É também um sinal de como a estratégia de eletrificação e as parcerias industriais deixam de ser apenas uma questão de produto: passam a ser um instrumento de gestão regulatória. Para a Mazda, a colaboração com um grupo com forte capacidade de produção e desenvolvimento em eletrificação pode funcionar como alavanca adicional num período em que o cumprimento de CO₂ se tornou central.

Como funcionam os agrupamentos de emissões

Os agrupamentos de emissões são um mecanismo previsto pela UE para apoiar os construtores no cumprimento das metas, mitigando o risco de coimas elevadas.

Na prática, isto permite que um fabricante que esteja perto de falhar o objetivo se junte a outro que esteja melhor posicionado.
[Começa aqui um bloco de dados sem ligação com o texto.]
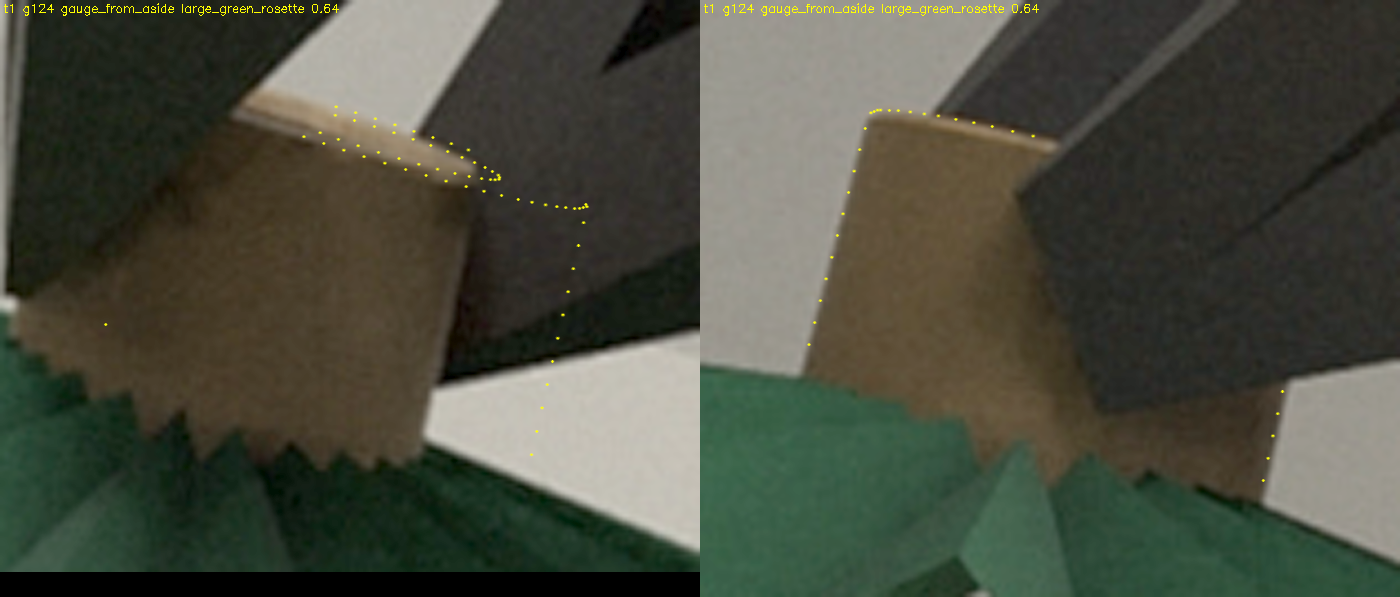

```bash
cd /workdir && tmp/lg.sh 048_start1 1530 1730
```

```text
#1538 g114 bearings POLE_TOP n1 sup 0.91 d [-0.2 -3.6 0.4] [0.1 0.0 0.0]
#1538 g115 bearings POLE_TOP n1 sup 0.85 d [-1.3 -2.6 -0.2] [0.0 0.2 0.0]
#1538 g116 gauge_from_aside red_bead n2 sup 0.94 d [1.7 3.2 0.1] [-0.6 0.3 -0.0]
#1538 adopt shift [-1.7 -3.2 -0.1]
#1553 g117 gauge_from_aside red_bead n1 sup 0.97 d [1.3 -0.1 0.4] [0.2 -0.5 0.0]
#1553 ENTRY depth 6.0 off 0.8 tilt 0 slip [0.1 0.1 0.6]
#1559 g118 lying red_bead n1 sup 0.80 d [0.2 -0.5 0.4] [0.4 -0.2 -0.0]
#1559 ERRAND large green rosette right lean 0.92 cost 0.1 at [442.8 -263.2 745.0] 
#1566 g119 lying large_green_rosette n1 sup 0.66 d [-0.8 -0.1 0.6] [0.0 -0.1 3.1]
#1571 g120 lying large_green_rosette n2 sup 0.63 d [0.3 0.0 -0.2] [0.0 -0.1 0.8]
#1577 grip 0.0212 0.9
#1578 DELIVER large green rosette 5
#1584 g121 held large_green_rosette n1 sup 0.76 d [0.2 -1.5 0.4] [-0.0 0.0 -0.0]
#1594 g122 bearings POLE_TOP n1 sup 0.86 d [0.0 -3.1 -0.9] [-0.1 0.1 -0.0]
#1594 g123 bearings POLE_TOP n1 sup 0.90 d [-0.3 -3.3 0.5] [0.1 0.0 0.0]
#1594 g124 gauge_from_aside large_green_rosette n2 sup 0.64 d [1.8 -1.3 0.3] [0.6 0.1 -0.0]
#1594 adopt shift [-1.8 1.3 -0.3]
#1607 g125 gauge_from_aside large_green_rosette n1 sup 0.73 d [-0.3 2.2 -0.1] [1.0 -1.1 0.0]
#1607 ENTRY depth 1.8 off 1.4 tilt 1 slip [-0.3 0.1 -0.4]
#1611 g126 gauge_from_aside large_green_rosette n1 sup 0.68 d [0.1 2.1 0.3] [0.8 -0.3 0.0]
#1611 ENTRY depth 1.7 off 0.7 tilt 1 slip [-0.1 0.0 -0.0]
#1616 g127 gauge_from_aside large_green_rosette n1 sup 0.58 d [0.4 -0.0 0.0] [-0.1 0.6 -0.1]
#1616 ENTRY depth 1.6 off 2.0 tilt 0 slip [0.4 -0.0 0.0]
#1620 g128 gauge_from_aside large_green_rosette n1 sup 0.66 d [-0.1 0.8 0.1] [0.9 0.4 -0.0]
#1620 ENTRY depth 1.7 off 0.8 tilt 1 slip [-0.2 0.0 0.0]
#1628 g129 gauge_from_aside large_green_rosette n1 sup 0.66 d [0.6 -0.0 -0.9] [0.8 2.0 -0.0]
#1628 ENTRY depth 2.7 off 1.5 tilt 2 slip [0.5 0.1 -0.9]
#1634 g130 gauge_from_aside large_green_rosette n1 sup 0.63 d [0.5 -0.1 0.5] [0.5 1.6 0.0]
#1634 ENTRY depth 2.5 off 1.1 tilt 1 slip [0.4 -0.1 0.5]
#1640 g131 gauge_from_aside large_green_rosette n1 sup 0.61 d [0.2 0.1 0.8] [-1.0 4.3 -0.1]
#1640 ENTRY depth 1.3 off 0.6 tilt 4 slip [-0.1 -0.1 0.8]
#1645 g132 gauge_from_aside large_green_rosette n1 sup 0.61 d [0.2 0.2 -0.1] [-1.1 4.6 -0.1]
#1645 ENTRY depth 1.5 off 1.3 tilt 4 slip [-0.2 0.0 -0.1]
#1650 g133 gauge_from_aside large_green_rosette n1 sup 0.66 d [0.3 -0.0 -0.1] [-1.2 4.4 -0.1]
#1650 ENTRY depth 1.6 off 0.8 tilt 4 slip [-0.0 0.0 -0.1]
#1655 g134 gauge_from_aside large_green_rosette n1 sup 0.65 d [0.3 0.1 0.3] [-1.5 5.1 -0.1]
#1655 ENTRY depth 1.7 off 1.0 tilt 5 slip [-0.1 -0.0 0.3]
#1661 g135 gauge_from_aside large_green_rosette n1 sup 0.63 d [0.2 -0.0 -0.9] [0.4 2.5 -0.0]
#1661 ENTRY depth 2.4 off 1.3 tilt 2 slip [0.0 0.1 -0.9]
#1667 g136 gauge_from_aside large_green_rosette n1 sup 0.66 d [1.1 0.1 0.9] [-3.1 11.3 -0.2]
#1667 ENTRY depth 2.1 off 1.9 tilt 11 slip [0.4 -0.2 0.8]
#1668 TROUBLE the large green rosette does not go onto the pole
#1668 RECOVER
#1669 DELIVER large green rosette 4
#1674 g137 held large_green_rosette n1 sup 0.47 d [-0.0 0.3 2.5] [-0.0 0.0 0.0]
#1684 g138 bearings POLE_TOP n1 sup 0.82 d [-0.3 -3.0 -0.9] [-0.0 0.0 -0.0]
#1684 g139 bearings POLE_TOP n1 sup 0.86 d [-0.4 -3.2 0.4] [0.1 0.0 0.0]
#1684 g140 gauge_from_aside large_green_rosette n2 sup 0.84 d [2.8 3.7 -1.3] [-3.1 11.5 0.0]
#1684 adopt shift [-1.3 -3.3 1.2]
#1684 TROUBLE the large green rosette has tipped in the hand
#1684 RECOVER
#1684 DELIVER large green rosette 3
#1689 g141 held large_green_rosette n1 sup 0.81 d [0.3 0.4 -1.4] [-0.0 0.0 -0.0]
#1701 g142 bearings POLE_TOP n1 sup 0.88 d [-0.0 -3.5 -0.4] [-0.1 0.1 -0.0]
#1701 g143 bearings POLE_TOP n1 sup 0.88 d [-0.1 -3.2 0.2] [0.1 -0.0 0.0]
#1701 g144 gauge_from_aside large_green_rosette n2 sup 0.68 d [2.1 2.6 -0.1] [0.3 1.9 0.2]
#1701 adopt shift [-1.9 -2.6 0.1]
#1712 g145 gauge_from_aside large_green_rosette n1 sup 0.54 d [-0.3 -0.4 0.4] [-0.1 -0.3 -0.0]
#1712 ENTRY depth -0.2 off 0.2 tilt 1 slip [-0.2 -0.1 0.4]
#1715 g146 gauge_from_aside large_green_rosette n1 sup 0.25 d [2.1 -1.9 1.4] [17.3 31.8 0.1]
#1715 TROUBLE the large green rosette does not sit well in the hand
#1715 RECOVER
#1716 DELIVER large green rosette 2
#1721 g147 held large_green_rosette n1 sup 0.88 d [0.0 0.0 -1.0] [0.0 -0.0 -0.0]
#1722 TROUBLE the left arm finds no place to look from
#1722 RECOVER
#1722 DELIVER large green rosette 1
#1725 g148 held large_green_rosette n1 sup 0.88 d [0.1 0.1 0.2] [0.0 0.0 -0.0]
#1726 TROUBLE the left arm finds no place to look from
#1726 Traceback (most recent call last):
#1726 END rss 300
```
As emissões passam a poder ser calculadas em conjunto, equilibrando a média final e ajudando a cumprir o limite.

Para além do efeito direto na conformidade, estes acordos tendem a ter implicações comerciais: podem envolver pagamentos entre empresas, partilha de know-how e, nalguns casos, reforçar relações industriais que se refletem em plataformas, tecnologia de baterias ou cadeias de abastecimento.

Outros agrupamentos já anunciados

A Mazda e a Changan não são caso único. Nos últimos meses, vários fabricantes comunicaram iniciativas semelhantes:

  • Na semana passada, soube-se que Nissan e BYD também se irão agrupar.
  • No início do ano, Mercedes-Benz e Volvo confirmaram igualmente uma parceria do mesmo tipo.

Mais recentemente, a KG Mobility (antiga SsangYong) anunciou que se iria agrupar com a marca chinesa de veículos elétricos XPeng, com o mesmo objetivo: cumprir as metas de emissões.

De acordo com a informação disponível, eventuais acordos adicionais entre outras marcas deverão ficar fechados até 31 de dezembro de 2025.

Não é a primeira vez: o precedente de 2020/2021

Este tipo de solução já foi usado noutra fase de maior pressão regulatória. Em 2020/2021, vários construtores recorreram a agrupamentos para cumprir objetivos semelhantes.

O exemplo mais conhecido foi o da então FCA (Fiat Chrysler Automobiles), que se juntou à Tesla para as contas das emissões. O montante pago pela primeira à segunda acabou por contribuir para financiar a construção da fábrica da Tesla na Alemanha.